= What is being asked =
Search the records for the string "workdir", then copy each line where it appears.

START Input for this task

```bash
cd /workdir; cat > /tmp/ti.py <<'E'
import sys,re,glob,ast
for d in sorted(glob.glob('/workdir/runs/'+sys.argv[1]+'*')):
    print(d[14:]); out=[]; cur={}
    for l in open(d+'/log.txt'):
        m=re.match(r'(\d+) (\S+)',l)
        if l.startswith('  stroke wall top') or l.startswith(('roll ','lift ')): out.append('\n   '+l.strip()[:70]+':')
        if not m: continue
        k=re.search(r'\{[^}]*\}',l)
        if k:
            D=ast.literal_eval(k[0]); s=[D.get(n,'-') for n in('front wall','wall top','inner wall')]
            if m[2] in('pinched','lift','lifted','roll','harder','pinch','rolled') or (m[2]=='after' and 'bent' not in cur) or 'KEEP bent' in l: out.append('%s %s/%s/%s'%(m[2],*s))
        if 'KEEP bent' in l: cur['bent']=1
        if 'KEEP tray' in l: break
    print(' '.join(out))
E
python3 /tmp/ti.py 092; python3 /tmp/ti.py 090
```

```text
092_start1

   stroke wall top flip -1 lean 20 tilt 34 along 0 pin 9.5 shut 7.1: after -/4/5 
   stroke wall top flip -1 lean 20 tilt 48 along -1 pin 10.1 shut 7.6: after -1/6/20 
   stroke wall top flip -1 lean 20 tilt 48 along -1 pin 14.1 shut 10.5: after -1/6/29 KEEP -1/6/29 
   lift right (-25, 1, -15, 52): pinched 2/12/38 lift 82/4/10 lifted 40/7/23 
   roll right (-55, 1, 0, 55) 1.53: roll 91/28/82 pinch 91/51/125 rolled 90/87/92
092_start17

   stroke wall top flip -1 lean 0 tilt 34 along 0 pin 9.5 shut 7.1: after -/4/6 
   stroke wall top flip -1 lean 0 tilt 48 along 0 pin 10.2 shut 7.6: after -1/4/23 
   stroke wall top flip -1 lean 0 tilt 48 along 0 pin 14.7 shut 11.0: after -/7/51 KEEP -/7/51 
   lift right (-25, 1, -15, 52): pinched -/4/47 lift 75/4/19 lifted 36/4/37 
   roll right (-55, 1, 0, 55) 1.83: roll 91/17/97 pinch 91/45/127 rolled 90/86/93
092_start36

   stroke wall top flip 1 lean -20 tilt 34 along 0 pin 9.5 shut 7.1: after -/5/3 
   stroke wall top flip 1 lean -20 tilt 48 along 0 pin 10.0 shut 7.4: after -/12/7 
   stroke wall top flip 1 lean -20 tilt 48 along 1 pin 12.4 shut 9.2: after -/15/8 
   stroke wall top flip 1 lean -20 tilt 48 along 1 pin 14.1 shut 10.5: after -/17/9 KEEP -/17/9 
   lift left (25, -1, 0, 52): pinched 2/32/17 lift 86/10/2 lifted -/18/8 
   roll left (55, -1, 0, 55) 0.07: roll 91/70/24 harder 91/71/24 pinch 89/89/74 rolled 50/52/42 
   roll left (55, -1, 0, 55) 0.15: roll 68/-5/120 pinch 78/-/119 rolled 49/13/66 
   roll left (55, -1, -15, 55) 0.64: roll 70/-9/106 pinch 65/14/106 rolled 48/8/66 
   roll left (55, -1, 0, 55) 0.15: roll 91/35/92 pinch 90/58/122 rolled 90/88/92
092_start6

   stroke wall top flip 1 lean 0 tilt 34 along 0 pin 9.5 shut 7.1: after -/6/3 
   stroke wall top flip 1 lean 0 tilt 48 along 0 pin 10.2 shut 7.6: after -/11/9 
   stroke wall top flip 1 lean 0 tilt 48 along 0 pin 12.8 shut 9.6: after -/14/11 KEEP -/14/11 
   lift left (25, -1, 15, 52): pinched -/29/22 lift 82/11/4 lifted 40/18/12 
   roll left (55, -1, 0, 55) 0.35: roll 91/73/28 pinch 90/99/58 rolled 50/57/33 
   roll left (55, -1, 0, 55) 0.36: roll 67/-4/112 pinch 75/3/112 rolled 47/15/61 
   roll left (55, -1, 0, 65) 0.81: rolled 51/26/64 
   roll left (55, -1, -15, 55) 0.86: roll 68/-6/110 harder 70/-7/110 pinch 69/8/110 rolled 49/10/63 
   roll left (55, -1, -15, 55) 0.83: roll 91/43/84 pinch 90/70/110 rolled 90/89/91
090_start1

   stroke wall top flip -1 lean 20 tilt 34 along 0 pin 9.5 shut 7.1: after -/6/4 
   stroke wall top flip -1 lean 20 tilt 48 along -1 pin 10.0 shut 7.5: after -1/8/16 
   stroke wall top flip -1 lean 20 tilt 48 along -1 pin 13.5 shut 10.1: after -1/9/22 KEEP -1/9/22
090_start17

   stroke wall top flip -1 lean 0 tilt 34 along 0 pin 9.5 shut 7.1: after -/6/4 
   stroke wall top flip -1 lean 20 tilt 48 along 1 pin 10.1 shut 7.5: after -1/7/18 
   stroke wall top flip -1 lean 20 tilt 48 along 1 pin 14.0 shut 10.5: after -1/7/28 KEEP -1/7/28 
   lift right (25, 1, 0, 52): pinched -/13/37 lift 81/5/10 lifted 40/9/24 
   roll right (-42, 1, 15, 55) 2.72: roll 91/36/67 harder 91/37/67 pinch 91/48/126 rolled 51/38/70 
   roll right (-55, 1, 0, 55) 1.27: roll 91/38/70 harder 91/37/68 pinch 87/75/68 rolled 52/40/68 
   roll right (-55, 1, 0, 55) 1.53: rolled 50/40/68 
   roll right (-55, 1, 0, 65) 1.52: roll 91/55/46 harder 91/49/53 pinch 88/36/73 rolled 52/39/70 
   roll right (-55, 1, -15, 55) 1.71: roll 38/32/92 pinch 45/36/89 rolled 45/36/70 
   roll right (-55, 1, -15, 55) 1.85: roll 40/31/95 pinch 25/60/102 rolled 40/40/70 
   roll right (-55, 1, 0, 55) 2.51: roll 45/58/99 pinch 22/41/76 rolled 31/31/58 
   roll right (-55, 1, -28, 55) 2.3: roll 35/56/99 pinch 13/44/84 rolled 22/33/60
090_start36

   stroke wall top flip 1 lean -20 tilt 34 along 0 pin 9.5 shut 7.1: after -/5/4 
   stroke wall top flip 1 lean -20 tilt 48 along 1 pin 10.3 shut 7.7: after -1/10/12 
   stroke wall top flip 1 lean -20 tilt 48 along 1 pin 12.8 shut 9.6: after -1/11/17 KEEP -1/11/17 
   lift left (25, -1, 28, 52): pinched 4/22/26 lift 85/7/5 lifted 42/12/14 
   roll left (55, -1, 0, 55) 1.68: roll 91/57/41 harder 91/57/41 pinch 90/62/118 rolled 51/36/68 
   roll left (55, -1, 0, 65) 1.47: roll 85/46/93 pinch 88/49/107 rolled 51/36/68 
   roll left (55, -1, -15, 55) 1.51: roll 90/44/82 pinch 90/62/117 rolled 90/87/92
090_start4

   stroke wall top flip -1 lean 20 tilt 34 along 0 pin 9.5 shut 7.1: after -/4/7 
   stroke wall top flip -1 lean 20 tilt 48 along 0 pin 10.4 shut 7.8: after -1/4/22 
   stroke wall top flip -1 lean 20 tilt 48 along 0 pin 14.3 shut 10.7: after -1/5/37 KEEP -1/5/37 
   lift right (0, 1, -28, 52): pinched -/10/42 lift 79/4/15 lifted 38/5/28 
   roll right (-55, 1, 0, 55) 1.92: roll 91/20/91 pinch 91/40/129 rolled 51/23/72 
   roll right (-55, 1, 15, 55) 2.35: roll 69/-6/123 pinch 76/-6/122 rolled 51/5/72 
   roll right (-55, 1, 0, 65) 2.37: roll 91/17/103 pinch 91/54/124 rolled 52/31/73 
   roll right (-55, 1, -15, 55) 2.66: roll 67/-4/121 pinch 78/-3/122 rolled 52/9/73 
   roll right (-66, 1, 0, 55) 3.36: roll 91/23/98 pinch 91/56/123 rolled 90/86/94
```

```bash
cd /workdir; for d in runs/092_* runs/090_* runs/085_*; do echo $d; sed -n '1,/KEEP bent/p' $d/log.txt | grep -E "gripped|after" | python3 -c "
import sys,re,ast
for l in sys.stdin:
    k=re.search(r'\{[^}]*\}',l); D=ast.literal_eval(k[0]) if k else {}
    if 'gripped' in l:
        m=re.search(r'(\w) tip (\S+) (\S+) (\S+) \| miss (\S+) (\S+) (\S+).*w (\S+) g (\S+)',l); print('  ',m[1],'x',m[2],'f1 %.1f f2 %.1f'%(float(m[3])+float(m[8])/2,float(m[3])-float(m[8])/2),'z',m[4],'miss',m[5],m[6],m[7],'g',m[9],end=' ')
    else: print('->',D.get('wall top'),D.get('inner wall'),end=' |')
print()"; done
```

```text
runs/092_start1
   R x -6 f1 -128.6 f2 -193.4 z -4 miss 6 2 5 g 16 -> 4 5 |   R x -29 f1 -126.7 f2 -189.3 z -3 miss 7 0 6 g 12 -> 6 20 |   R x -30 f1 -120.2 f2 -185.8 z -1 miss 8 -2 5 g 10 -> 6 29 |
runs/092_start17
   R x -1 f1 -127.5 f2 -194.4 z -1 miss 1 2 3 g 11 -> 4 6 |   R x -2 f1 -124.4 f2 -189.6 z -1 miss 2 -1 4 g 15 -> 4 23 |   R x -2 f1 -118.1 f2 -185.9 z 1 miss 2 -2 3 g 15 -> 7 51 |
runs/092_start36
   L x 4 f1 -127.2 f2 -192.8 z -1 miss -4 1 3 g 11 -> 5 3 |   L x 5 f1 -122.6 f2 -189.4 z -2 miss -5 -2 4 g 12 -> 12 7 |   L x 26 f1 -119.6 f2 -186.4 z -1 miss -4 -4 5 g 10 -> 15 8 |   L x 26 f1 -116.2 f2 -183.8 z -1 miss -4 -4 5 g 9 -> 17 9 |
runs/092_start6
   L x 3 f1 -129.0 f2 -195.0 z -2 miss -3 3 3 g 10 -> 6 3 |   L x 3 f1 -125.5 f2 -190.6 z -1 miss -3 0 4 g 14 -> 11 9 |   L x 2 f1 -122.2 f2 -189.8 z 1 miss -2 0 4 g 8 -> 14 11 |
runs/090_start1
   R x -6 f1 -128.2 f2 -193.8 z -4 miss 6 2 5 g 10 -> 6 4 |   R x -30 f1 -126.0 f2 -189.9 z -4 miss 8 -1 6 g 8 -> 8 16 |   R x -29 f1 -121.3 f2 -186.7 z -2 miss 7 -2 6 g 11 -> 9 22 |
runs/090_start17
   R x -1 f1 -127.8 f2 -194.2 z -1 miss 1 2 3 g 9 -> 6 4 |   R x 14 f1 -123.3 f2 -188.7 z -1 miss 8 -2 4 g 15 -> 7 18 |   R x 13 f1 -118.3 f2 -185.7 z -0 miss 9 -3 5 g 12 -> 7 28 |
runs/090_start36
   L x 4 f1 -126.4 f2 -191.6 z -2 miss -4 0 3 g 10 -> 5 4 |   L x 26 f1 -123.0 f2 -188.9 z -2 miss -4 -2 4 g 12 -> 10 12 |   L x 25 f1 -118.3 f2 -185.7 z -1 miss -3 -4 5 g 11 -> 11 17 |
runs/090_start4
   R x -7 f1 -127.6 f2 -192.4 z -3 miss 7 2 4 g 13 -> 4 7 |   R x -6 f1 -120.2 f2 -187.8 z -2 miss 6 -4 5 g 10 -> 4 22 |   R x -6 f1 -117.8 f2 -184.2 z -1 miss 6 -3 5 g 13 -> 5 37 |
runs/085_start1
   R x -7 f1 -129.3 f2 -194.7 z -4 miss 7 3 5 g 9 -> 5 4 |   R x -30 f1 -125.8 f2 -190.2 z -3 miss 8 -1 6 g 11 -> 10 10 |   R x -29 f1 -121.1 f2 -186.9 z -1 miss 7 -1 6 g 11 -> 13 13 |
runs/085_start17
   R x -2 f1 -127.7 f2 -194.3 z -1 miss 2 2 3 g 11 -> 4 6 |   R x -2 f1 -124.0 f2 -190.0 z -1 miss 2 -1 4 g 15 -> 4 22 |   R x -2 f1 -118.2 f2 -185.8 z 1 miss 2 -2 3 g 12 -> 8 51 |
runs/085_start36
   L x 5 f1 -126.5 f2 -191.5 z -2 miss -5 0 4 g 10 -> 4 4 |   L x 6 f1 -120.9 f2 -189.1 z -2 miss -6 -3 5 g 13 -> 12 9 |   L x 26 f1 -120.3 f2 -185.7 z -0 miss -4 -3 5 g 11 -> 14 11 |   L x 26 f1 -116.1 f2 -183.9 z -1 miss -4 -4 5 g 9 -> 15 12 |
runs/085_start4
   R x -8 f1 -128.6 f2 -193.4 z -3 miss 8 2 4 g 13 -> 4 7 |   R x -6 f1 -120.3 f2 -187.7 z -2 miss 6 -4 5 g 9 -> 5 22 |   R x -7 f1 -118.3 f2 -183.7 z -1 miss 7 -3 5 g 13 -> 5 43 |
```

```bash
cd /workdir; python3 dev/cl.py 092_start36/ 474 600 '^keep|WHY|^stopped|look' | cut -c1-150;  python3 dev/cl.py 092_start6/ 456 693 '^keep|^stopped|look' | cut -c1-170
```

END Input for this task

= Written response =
cd /workdir; cat > /tmp/ti.py <<'E'
for d in sorted(glob.glob('/workdir/runs/'+sys.argv[1]+'*')):
cd /workdir; for d in runs/092_* runs/090_* runs/085_*; do echo $d; sed -n '1,/KEEP bent/p' $d/log.txt | grep -E "gripped|after" | python3 -c "
cd /workdir; python3 dev/cl.py 092_start36/ 474 600 '^keep|WHY|^stopped|look' | cut -c1-150;  python3 dev/cl.py 092_start6/ 456 693 '^keep|^stopped|look' | cut -c1-170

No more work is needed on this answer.